The pollution of surface water with organic compounds from leachates of wastes generated by industries of agricultural products processing has become an issue of serious environmental concern, especially considering the lack of efficient treatment technologies and facilities, their high maintenance and operational costs and need for energy resources for the conventional aerobic digestion treatment of such waste waters (Rozich et al., 2002; Suvilampi, 2003).

This problem is common for many countries worldwide. For instance, in the Republic of Moldova two large rivers Dniester and Prut and a network of their tributaries, small rivers, serve as the main sources of drinking water for the millions of people.

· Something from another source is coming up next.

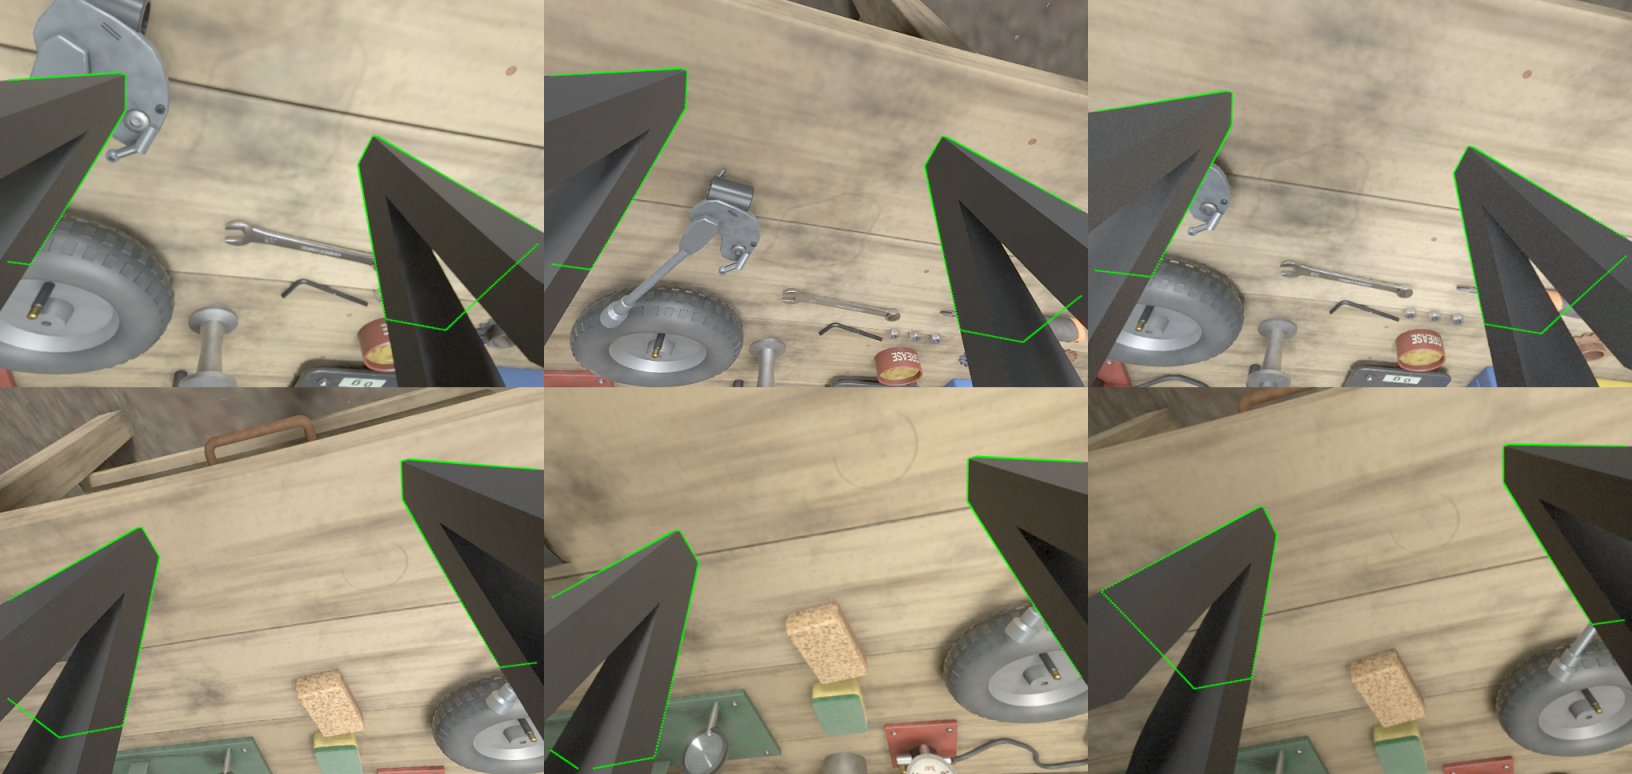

However, due to the discharges of untreated wastes and waste waters from the industries of agro-industrial sector, the major economy sector developed in this area, such as wineries, cattle and poultry farms, fruit and vegetable processors the waters of small rivers become highly polluted with organics and suspended solids. As a result, such waters, when inflowing the Dniester and Prut, bring a variety of pollutants, among them rather toxic and persistent substances (Opopol, 2006; Nastasuic et al., 2016). Along with the environmental problems, the natural water sources polluted with the insufficiently treated effluents can be a matter of serious health concerns (Okoh et al., 2010; Verbyla et al., 2015; Xiao et al., 2018).